In 1990, the Subaru 1235 flat-twelve engine was built for Subaru's unsuccessful attempt to compete in Formula One as an engine manufacturer.

=== Sports car racing ===

In 1969, the Porsche 917 sports prototype racing car introduced an air-cooled flat-twelve engine. This flat-twelve engine was based on the previous flat-eight engine, but it used a V12 crankshaft configuration instead of the boxer configuration used by the flat-eight. The domination of the Porsche 917 probably influenced Ferrari, because they switched from V12 engines to flat-twelve engines for the Ferrari 312 PB, which competed from 1971 to 1973. Alfa Romeo also used flat-twelve engines in the 1973–1976 Alfa Romeo 33TT12 and Alfa Romeo 33SC12 sports prototype racing cars.

For the 1991 sports-prototype racing category, Mercedes-Benz switched from a twin-turbo V8 engine to a naturally aspirated flat-twelve engine for in the Mercedes-Benz C291 racing car.

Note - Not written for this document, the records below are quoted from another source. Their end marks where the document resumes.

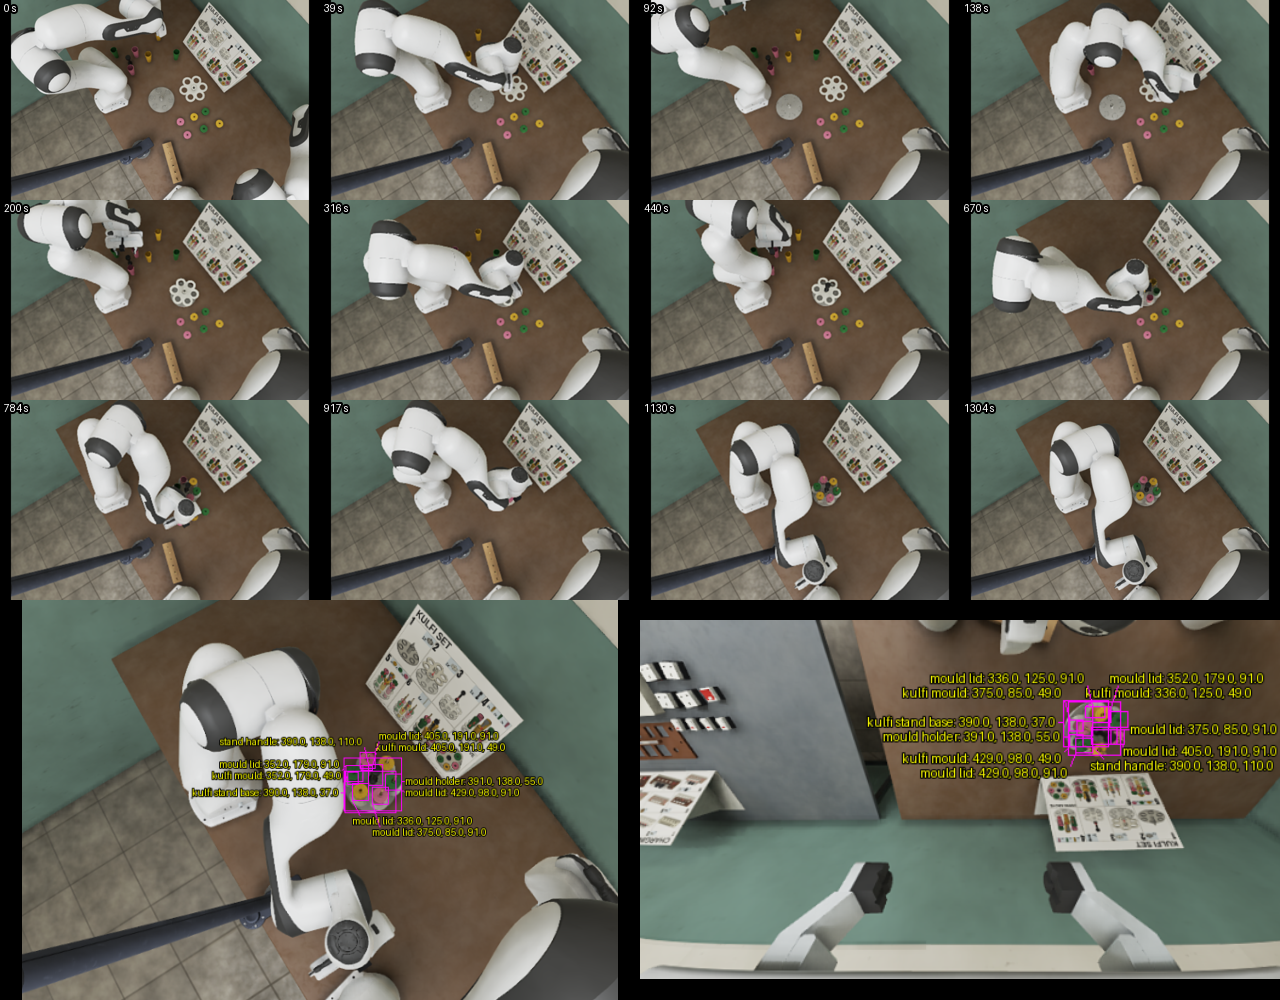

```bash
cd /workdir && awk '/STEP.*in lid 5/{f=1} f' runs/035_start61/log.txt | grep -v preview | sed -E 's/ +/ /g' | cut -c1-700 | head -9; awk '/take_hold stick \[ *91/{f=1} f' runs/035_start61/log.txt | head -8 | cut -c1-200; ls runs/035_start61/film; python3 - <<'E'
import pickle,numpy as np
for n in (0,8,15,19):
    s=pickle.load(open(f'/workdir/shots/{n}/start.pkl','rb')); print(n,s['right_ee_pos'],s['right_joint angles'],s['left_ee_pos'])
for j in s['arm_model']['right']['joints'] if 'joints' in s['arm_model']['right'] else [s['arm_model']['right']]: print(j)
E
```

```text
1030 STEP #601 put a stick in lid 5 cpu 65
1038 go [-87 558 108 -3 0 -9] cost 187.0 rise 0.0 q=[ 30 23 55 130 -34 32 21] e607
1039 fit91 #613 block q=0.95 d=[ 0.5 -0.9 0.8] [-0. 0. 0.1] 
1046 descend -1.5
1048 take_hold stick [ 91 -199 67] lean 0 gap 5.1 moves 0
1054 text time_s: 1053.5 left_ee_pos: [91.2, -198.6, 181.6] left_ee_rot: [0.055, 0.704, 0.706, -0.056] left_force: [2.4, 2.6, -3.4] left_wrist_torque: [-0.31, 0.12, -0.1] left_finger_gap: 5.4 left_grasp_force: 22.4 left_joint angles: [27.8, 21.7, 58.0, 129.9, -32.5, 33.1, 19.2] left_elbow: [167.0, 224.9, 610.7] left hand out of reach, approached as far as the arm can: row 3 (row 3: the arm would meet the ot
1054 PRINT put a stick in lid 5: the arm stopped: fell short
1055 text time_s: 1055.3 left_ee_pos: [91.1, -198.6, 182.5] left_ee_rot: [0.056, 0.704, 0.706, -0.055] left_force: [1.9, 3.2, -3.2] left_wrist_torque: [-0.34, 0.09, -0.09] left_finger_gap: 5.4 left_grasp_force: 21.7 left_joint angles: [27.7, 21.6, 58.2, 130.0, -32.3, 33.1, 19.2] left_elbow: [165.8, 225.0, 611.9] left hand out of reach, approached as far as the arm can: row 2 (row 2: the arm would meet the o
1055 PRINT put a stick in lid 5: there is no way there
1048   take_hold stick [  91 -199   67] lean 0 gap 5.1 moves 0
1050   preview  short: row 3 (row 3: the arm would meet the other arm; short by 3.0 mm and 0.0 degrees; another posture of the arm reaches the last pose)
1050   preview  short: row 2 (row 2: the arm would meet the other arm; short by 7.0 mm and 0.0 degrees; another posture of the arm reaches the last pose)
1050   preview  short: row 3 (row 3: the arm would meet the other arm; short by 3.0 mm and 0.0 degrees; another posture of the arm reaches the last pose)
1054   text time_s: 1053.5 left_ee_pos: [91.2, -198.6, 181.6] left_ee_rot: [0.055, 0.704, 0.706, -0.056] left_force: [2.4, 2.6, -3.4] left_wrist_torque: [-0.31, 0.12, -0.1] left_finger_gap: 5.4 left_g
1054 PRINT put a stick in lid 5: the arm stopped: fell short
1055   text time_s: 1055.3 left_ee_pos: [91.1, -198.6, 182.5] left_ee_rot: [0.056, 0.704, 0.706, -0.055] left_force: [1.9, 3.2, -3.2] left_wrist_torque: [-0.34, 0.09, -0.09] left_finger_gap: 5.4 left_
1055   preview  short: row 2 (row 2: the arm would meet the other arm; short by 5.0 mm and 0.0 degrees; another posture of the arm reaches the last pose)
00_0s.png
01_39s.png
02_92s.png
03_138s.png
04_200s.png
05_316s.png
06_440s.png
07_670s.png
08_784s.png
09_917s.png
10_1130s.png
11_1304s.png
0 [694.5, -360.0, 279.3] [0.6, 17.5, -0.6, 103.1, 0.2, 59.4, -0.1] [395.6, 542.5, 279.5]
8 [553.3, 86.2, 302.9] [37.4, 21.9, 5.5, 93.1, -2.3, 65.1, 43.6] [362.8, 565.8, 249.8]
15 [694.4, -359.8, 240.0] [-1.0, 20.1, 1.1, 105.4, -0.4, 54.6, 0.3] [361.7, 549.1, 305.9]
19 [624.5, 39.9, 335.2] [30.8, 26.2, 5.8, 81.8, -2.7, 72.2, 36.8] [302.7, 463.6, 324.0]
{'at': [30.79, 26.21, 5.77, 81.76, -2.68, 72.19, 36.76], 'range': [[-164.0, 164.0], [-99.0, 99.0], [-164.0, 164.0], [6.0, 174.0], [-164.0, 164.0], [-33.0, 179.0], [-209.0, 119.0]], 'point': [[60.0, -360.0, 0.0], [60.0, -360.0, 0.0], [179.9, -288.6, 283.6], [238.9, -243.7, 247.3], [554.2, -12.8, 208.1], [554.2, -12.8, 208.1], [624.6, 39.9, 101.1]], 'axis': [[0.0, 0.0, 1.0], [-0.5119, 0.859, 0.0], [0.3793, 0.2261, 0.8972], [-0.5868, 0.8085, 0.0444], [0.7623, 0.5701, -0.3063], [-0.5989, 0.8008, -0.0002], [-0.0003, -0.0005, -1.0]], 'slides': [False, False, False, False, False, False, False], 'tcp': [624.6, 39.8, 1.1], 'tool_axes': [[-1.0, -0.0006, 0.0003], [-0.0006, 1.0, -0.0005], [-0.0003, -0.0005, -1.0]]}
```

This engine employed a cylinder-head design with exhaust ports where the intake ports would normally be (on top of the engine, pointing upwards). The intake ports are between the intake and exhaust camshafts, just above the spark-plugs, pointing at an outward angle from the vertical. This was done to allow the engine to be installed lower in the chassis. The C291 was unsuccessful and Mercedes withdrew from sports-prototype racing after the 1991 season.

== Production cars ==
From 1973 to 1996, Ferrari used flat-twelve engines in various production models: the 1973–1976 Ferrari 365 GT/4 BB, the 1976–1981 Ferrari 512 BB, the 1981–1984 Ferrari 512 BBi, the 1984–1991 Ferrari Testarossa, the 1991–1994 Ferrari 512 TR and the 1994–1996 Ferrari F512 M.

== Other uses ==
During World War II, the British Covenanter tank was powered by a Meadows D.A.V flat-12, 340 hp (250 kW) and the Churchill by a 350 hp (261 kW) Bedford engine flat-12. Another military vehicle usage was the Panhard EBR armored cars during the 1950s.

During the 1940s, the Franklin Engine Company in the United States produced a flat-twelve aircraft engine called the O-805-2.